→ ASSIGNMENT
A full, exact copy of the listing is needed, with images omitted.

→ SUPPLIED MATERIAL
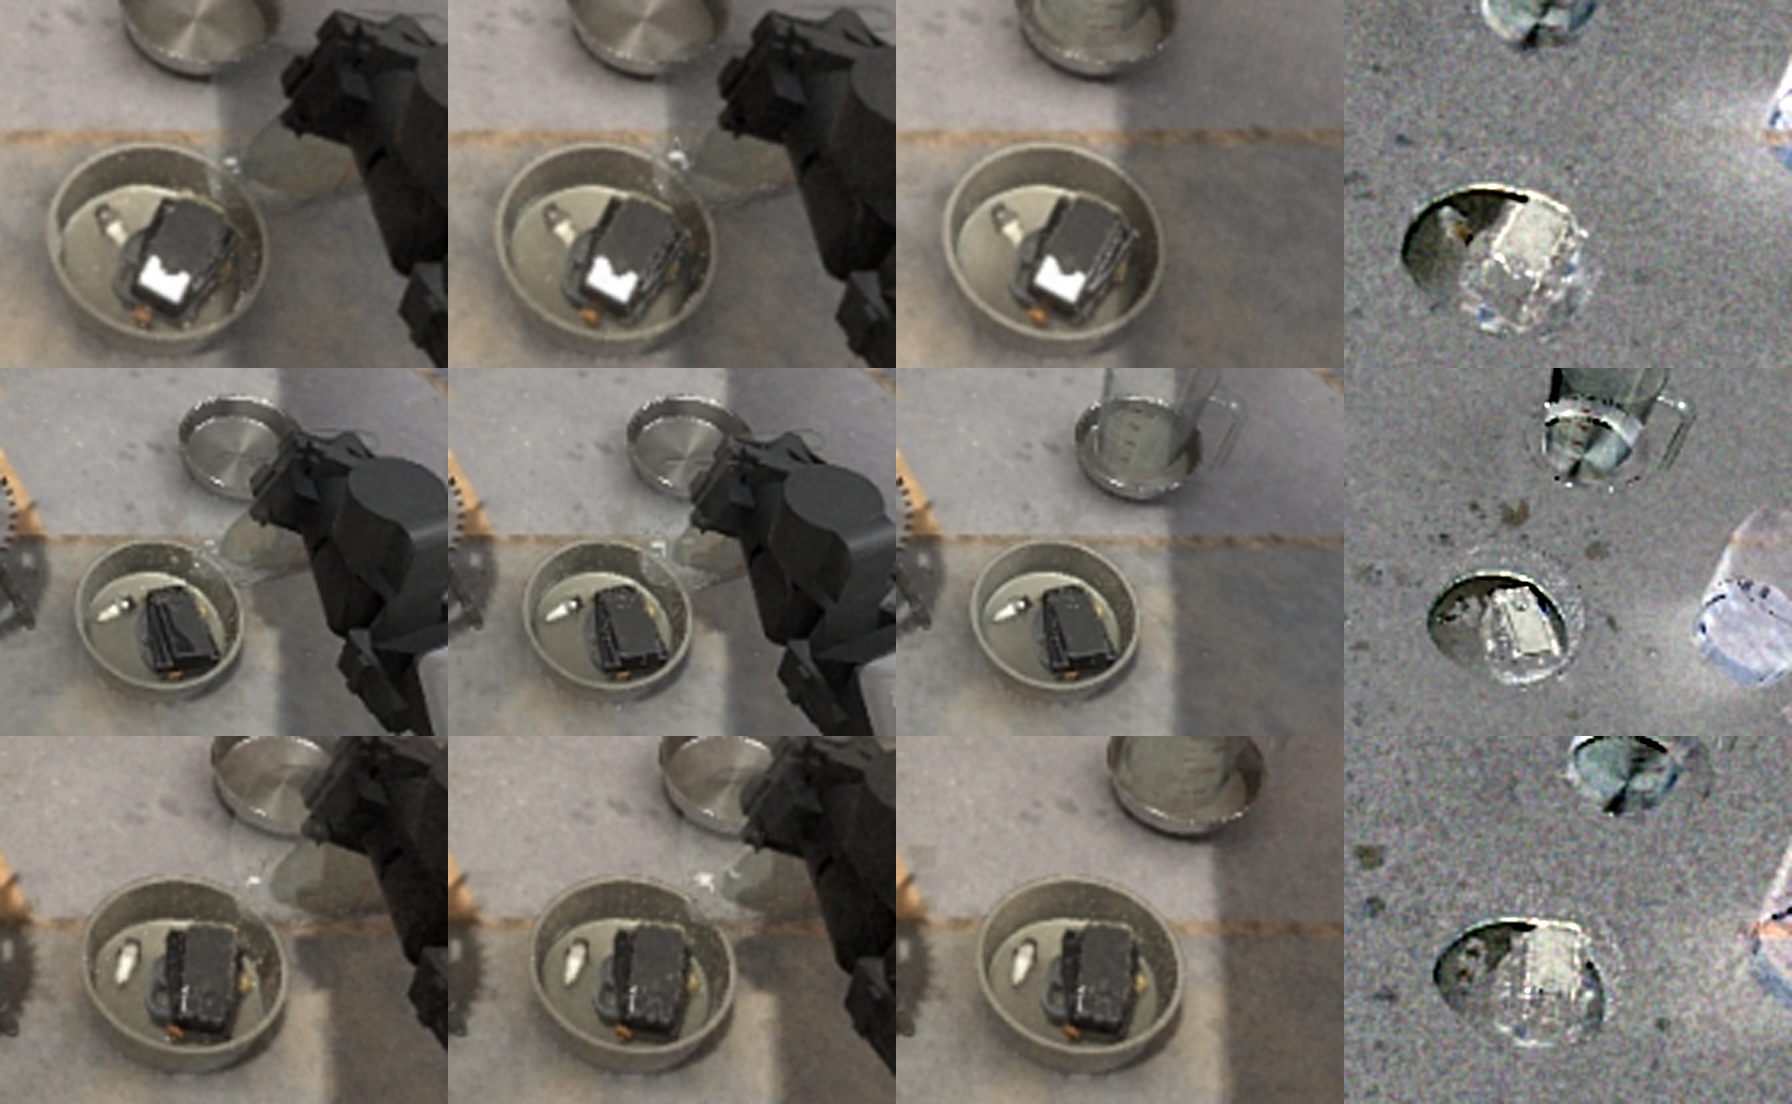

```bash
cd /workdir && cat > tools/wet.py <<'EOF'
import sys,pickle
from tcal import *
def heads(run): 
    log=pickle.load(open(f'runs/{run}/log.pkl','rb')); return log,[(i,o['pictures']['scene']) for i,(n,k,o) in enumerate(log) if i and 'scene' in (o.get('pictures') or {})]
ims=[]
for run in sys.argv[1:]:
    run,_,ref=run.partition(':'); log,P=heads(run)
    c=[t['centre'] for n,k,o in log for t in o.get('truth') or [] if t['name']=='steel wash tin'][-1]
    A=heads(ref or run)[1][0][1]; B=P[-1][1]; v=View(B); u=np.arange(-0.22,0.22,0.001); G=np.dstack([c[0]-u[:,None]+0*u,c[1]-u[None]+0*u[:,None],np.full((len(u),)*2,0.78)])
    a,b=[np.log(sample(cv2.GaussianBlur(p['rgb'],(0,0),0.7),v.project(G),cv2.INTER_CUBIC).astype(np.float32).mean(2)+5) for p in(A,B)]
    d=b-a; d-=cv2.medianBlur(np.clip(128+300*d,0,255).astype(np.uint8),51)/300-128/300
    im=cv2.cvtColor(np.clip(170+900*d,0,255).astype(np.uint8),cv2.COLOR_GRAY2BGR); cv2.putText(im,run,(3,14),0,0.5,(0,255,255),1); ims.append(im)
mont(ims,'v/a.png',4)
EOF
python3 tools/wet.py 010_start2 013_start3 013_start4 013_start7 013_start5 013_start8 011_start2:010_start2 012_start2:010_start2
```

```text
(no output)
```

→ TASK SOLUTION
```bash
cd /workdir && cat > tools/wet.py <<'EOF'
import sys,pickle
from tcal import *
def heads(run): 
    log=pickle.load(open(f'runs/{run}/log.pkl','rb')); return log,[(i,o['pictures']['scene']) for i,(n,k,o) in enumerate(log) if i and 'scene' in (o.get('pictures') or {})]
ims=[]
for run in sys.argv[1:]:
    run,_,ref=run.partition(':'); log,P=heads(run)
    c=[t['centre'] for n,k,o in log for t in o.get('truth') or [] if t['name']=='steel wash tin'][-1]
    A=heads(ref or run)[1][0][1]; B=P[-1][1]; v=View(B); u=np.arange(-0.22,0.22,0.001); G=np.dstack([c[0]-u[:,None]+0*u,c[1]-u[None]+0*u[:,None],np.full((len(u),)*2,0.78)])
    a,b=[np.log(sample(cv2.GaussianBlur(p['rgb'],(0,0),0.7),v.project(G),cv2.INTER_CUBIC).astype(np.float32).mean(2)+5) for p in(A,B)]
    d=b-a; d-=cv2.medianBlur(np.clip(128+300*d,0,255).astype(np.uint8),51)/300-128/300
    im=cv2.cvtColor(np.clip(170+900*d,0,255).astype(np.uint8),cv2.COLOR_GRAY2BGR); cv2.putText(im,run,(3,14),0,0.5,(0,255,255),1); ims.append(im)
mont(ims,'v/a.png',4)
EOF
python3 tools/wet.py 010_start2 013_start3 013_start4 013_start7 013_start5 013_start8 011_start2:010_start2 012_start2:010_start2
```

```text
(no output)
```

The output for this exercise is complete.